I had to book two ticket to Queen for my wife and daughter @ £69 each but by the time I had jumped through all the hoops and accepted all the add-ons, the final price was about £87 each.
They know that customers of such events will accept the add-ons, so why not be up front and just charge a flat £90.
They know it will be paid and instead of irritating fans, they could hand out free souvenirs to earn bouquets, instead of brickbats.

The final £50 voucher for Hotels.com is just snide.

25/4/17
I was pleased with the verdict in the candy-striped house case; more so with the the decision by the judge that the Council had misused their powers under the Town and country planning Act 1990.

My understanding was that this sort of legislation was originally brought in to stop the creation of slums and shanty towns, ensuring that all housing was safe and fit to live in.

Legislation then let it creep to protecting “Our great houses”
It has, since, been extended to the protection of the character of “charming villages” and “industrial heritage” sites and now to any ordinary house with neighbours, who have friends on the Council.

A cottage in Kennford, Devon was apparently the wrong shade of pink, another in Inverclyde was the wrong shade of cream. In both cases, Councils used their muscle to intimidate the owners.

I’ve no doubt there have been numerous other similar cases of bullying.

The candy stripe house was an extreme example of not “fitting in” but its owner was just awkward enough to fight the bureaucracy, which no longer works to serve the public but sees itself as having manorial rights.

Unfortunately, the move towards mayoralties will probably negate this ruling as each local fiefdom begins to create its own Laws to suit the whim of whomsoever has been ceded power.

30/4/17
John Prescott is right on many issues but is wrong on GE1997
Labour didn’t win that election, so much as the Tories were thrown out of office by a disgusted electorate.
Yes, Labour did a lot of good but it also did a lot that was disliked by the voters (mainly via Blunkett) and this showed in the vote share in successive GE’s.
It wasn’t just Iraq that allowed the Tories back in. It was a generation who’d forgotten what happened under the Tories.
Those people need to be made to look at what they’ve done this time in terms of food banks, homelessness, prisons, police, fire services, post office, banks, NHS and other aspects of Austerity.

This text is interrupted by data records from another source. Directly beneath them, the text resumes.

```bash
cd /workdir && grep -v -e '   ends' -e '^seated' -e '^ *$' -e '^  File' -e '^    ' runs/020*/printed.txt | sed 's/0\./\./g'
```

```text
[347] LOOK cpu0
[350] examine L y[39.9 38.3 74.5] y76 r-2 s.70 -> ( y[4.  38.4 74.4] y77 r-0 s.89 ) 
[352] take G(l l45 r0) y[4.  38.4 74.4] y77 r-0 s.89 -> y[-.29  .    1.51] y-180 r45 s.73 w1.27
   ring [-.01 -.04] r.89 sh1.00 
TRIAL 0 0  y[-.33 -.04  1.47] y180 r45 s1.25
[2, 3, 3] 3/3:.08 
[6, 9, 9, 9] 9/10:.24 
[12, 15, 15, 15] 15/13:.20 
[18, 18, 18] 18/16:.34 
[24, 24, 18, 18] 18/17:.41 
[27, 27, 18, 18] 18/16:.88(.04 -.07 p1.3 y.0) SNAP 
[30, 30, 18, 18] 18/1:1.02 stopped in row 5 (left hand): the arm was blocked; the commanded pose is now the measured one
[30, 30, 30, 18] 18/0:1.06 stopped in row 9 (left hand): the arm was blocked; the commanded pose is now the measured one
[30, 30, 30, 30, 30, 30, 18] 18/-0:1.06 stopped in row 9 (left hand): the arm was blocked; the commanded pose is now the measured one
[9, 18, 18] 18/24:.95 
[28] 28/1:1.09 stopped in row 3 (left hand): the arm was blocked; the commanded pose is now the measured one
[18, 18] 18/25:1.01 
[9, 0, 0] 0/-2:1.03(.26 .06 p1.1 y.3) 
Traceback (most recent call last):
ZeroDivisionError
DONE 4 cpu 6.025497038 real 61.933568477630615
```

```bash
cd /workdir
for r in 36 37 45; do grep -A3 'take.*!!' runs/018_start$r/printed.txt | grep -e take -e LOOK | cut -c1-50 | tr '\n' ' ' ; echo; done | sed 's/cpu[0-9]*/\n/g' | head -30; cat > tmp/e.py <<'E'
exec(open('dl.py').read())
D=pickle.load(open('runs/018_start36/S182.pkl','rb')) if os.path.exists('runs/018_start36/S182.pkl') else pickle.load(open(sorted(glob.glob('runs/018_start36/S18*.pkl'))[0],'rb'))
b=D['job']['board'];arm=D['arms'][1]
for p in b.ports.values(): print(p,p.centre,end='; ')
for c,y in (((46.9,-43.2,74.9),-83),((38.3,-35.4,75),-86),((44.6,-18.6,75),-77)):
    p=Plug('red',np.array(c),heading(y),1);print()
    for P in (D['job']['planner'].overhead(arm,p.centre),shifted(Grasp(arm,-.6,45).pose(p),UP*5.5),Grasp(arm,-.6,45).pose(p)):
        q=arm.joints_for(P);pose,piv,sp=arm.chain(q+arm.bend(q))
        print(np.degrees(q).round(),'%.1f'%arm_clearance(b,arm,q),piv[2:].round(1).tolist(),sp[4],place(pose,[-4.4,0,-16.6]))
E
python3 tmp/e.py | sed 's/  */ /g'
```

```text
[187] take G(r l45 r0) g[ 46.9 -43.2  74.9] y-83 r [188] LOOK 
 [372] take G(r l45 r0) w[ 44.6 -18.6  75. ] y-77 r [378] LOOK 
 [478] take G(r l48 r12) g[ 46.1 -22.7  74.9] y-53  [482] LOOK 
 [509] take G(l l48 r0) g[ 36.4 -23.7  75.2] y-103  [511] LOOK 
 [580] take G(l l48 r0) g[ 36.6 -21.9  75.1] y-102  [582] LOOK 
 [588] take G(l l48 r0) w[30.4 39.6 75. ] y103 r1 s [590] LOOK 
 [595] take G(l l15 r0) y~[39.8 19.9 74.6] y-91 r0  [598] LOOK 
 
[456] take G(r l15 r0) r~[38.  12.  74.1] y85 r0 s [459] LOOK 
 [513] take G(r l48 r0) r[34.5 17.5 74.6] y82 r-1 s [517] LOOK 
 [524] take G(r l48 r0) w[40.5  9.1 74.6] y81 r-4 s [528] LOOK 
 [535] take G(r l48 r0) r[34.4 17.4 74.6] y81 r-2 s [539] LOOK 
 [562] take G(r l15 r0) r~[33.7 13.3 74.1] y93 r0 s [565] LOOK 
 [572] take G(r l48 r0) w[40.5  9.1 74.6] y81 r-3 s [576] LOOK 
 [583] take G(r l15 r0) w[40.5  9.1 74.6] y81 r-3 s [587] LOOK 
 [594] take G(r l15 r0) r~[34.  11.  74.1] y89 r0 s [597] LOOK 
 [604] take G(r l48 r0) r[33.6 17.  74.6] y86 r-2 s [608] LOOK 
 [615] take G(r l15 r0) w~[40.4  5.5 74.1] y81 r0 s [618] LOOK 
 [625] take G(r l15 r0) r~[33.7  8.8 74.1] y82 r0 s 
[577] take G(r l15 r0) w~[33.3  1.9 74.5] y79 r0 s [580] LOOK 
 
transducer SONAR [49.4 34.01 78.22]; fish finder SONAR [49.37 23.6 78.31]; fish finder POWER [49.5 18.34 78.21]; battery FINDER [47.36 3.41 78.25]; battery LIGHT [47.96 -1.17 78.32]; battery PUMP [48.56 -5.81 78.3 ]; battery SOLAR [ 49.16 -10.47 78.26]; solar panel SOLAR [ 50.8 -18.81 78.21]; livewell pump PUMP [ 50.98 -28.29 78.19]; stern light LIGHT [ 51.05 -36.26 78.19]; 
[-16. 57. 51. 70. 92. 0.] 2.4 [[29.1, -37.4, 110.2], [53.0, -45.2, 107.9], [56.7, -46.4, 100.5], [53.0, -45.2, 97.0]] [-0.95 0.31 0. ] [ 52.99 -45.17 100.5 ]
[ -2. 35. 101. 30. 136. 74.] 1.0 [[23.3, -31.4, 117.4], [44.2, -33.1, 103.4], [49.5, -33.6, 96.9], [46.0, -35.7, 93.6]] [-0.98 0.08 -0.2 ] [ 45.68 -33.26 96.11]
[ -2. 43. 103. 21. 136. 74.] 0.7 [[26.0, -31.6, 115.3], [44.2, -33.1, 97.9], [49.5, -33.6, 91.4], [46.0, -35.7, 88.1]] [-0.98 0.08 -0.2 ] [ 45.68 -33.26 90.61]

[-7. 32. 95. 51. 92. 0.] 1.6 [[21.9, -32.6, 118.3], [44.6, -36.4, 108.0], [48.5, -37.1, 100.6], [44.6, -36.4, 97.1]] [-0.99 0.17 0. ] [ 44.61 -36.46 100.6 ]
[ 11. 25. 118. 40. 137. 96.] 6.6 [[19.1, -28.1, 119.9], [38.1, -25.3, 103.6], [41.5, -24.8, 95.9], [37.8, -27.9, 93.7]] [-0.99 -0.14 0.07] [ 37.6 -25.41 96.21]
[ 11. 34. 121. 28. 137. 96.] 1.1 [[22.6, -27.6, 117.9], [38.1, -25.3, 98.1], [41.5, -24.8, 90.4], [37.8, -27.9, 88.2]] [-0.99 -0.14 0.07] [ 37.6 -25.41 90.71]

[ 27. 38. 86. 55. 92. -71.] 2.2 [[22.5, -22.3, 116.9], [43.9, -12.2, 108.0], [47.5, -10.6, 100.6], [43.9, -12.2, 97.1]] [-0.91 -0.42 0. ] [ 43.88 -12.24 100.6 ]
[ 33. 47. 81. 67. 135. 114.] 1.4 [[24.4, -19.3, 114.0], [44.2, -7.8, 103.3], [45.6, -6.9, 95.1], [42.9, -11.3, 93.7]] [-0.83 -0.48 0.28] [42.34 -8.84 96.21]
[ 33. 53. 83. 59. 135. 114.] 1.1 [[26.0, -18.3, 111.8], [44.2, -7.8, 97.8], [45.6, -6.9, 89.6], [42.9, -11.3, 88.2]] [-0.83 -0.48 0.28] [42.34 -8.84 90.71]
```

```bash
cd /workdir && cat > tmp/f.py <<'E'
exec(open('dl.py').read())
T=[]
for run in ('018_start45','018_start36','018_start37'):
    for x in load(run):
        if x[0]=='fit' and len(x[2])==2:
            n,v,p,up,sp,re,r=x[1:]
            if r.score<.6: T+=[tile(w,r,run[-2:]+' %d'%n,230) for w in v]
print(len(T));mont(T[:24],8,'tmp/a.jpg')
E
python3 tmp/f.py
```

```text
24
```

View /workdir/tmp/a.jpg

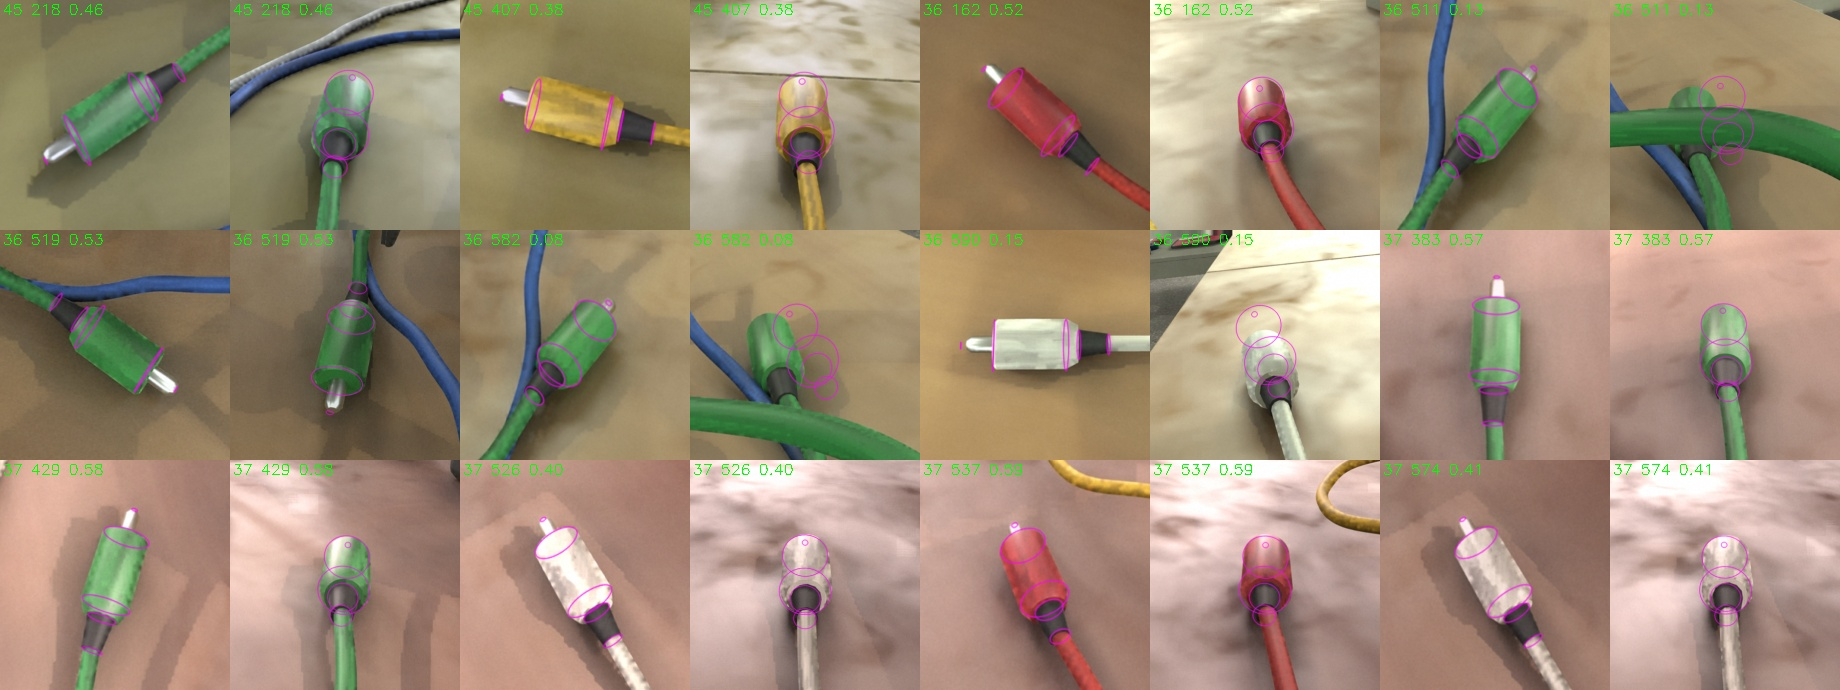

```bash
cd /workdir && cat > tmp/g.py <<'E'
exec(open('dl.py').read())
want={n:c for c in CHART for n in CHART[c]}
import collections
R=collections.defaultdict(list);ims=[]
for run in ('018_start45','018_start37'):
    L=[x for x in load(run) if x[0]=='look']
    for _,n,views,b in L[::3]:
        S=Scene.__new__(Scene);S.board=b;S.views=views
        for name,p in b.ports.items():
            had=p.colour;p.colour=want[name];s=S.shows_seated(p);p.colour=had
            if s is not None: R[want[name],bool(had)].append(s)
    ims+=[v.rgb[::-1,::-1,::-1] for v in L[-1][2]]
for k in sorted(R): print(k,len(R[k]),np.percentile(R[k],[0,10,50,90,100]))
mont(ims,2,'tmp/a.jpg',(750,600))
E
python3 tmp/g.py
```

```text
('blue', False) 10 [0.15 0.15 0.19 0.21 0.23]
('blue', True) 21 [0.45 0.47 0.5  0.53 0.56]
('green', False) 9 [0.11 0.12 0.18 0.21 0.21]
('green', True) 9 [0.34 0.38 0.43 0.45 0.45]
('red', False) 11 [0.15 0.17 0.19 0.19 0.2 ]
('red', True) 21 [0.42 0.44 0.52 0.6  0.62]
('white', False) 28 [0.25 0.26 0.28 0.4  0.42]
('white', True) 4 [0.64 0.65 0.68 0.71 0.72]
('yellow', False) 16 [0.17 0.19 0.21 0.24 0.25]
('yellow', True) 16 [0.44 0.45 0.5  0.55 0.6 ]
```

Express: give Falklands independence

August 8, 2011
This one was published
I’d never have thought of Fred Forsythe’s notion of offering the Falkland’s independence, so I doubt very much if our overpaid MP’s would either.
A brilliant notion!
As he says The U.N and NATO would be called on to protect them, Argentina would have to keep their mitts off and The U.S.A. would have to rescind their support of Argentina’s claims.
The only problem would be the mineral (Oil) rights both around the Falklands and on its share of Antarctica’s minerals.
This would only bother The U.S.A., because The Falklands would probably favour us, while Argentina would gain from the trade passing through its ports.
Brilliant! Pity it won’t happen.
 

The Falklands

June 23, 2010

I enjoyed reading this forum:

http://momento24.com/en/2010/06/10/on-the-day-of-argentinas-sovereignty-over-the-malvinasfalklands-the-government-reaffirmed-its-exclusive-authority-over-the-islands/

some extracts:

Furthermore, and to clarify one of the biggest confusions in our claim for the Islands, Argentina has never legally owned the Islands under international law.

The Islands do not belong to Britain in the sense we think they do, they are self governing. Britain cannot – under international law- give the Islands to anyone.